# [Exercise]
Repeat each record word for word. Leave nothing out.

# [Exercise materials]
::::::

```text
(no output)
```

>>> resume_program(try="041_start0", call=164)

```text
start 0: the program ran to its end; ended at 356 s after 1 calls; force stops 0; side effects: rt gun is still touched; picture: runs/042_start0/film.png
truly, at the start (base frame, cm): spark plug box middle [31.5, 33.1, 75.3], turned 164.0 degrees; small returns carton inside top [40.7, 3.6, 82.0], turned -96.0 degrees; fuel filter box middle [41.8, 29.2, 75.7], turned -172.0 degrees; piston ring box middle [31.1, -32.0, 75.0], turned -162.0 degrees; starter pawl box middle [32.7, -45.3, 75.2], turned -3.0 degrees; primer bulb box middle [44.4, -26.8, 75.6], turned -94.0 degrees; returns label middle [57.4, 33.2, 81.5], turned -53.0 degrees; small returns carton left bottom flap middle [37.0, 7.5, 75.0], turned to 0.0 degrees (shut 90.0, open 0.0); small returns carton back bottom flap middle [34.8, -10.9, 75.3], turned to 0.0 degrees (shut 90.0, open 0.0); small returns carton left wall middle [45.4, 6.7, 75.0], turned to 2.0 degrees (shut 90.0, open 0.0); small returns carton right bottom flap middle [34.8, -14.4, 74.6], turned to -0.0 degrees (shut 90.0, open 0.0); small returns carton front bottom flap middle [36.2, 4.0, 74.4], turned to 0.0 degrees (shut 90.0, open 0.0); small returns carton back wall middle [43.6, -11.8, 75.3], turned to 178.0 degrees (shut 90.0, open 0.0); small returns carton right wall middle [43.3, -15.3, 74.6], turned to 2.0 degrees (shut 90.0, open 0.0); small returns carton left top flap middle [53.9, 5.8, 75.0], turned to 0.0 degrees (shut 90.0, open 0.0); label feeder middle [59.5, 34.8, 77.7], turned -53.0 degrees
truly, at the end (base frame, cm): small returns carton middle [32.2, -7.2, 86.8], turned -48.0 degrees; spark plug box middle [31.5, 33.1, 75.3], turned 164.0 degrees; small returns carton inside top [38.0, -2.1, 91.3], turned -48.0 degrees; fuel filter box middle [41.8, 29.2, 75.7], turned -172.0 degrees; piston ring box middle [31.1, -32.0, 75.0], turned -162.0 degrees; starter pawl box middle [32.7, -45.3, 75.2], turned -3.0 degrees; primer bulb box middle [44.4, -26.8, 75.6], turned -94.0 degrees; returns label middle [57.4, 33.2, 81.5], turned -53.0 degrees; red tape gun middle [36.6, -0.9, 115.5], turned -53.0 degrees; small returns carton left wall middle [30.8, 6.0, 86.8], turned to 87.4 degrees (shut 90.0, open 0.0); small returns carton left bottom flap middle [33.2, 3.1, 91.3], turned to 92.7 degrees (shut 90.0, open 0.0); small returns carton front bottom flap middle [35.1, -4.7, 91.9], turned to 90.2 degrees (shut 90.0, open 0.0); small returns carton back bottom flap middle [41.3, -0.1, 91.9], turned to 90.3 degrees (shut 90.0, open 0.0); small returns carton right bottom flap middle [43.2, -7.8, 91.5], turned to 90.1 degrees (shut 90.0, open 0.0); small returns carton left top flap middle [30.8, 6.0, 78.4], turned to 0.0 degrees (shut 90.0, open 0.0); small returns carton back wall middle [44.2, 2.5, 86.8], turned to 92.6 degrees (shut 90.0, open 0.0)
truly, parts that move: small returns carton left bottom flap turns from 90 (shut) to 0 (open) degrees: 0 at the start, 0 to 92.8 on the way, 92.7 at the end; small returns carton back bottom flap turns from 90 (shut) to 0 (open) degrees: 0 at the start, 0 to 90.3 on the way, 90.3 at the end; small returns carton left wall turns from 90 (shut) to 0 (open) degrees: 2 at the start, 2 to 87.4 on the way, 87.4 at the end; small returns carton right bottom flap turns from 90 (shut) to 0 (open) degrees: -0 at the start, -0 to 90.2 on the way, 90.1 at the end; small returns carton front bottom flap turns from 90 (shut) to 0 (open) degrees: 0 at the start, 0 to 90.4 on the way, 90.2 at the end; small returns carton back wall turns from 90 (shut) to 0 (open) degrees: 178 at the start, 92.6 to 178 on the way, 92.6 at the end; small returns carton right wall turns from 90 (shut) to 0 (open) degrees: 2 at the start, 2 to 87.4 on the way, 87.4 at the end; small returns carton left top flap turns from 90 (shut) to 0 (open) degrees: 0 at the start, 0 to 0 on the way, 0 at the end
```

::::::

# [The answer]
```text
(no output)
```

>>> resume_program(try="041_start0", call=164)

```text
start 0: the program ran to its end; ended at 356 s after 1 calls; force stops 0; side effects: rt gun is still touched; picture: runs/042_start0/film.png
truly, at the start (base frame, cm): spark plug box middle [31.5, 33.1, 75.3], turned 164.0 degrees; small returns carton inside top [40.7, 3.6, 82.0], turned -96.0 degrees; fuel filter box middle [41.8, 29.2, 75.7], turned -172.0 degrees; piston ring box middle [31.1, -32.0, 75.0], turned -162.0 degrees; starter pawl box middle [32.7, -45.3, 75.2], turned -3.0 degrees; primer bulb box middle [44.4, -26.8, 75.6], turned -94.0 degrees; returns label middle [57.4, 33.2, 81.5], turned -53.0 degrees; small returns carton left bottom flap middle [37.0, 7.5, 75.0], turned to 0.0 degrees (shut 90.0, open 0.0); small returns carton back bottom flap middle [34.8, -10.9, 75.3], turned to 0.0 degrees (shut 90.0, open 0.0); small returns carton left wall middle [45.4, 6.7, 75.0], turned to 2.0 degrees (shut 90.0, open 0.0); small returns carton right bottom flap middle [34.8, -14.4, 74.6], turned to -0.0 degrees (shut 90.0, open 0.0); small returns carton front bottom flap middle [36.2, 4.0, 74.4], turned to 0.0 degrees (shut 90.0, open 0.0); small returns carton back wall middle [43.6, -11.8, 75.3], turned to 178.0 degrees (shut 90.0, open 0.0); small returns carton right wall middle [43.3, -15.3, 74.6], turned to 2.0 degrees (shut 90.0, open 0.0); small returns carton left top flap middle [53.9, 5.8, 75.0], turned to 0.0 degrees (shut 90.0, open 0.0); label feeder middle [59.5, 34.8, 77.7], turned -53.0 degrees
truly, at the end (base frame, cm): small returns carton middle [32.2, -7.2, 86.8], turned -48.0 degrees; spark plug box middle [31.5, 33.1, 75.3], turned 164.0 degrees; small returns carton inside top [38.0, -2.1, 91.3], turned -48.0 degrees; fuel filter box middle [41.8, 29.2, 75.7], turned -172.0 degrees; piston ring box middle [31.1, -32.0, 75.0], turned -162.0 degrees; starter pawl box middle [32.7, -45.3, 75.2], turned -3.0 degrees; primer bulb box middle [44.4, -26.8, 75.6], turned -94.0 degrees; returns label middle [57.4, 33.2, 81.5], turned -53.0 degrees; red tape gun middle [36.6, -0.9, 115.5], turned -53.0 degrees; small returns carton left wall middle [30.8, 6.0, 86.8], turned to 87.4 degrees (shut 90.0, open 0.0); small returns carton left bottom flap middle [33.2, 3.1, 91.3], turned to 92.7 degrees (shut 90.0, open 0.0); small returns carton front bottom flap middle [35.1, -4.7, 91.9], turned to 90.2 degrees (shut 90.0, open 0.0); small returns carton back bottom flap middle [41.3, -0.1, 91.9], turned to 90.3 degrees (shut 90.0, open 0.0); small returns carton right bottom flap middle [43.2, -7.8, 91.5], turned to 90.1 degrees (shut 90.0, open 0.0); small returns carton left top flap middle [30.8, 6.0, 78.4], turned to 0.0 degrees (shut 90.0, open 0.0); small returns carton back wall middle [44.2, 2.5, 86.8], turned to 92.6 degrees (shut 90.0, open 0.0)
truly, parts that move: small returns carton left bottom flap turns from 90 (shut) to 0 (open) degrees: 0 at the start, 0 to 92.8 on the way, 92.7 at the end; small returns carton back bottom flap turns from 90 (shut) to 0 (open) degrees: 0 at the start, 0 to 90.3 on the way, 90.3 at the end; small returns carton left wall turns from 90 (shut) to 0 (open) degrees: 2 at the start, 2 to 87.4 on the way, 87.4 at the end; small returns carton right bottom flap turns from 90 (shut) to 0 (open) degrees: -0 at the start, -0 to 90.2 on the way, 90.1 at the end; small returns carton front bottom flap turns from 90 (shut) to 0 (open) degrees: 0 at the start, 0 to 90.4 on the way, 90.2 at the end; small returns carton back wall turns from 90 (shut) to 0 (open) degrees: 178 at the start, 92.6 to 178 on the way, 92.6 at the end; small returns carton right wall turns from 90 (shut) to 0 (open) degrees: 2 at the start, 2 to 87.4 on the way, 87.4 at the end; small returns carton left top flap turns from 90 (shut) to 0 (open) degrees: 0 at the start, 0 to 0 on the way, 0 at the end
```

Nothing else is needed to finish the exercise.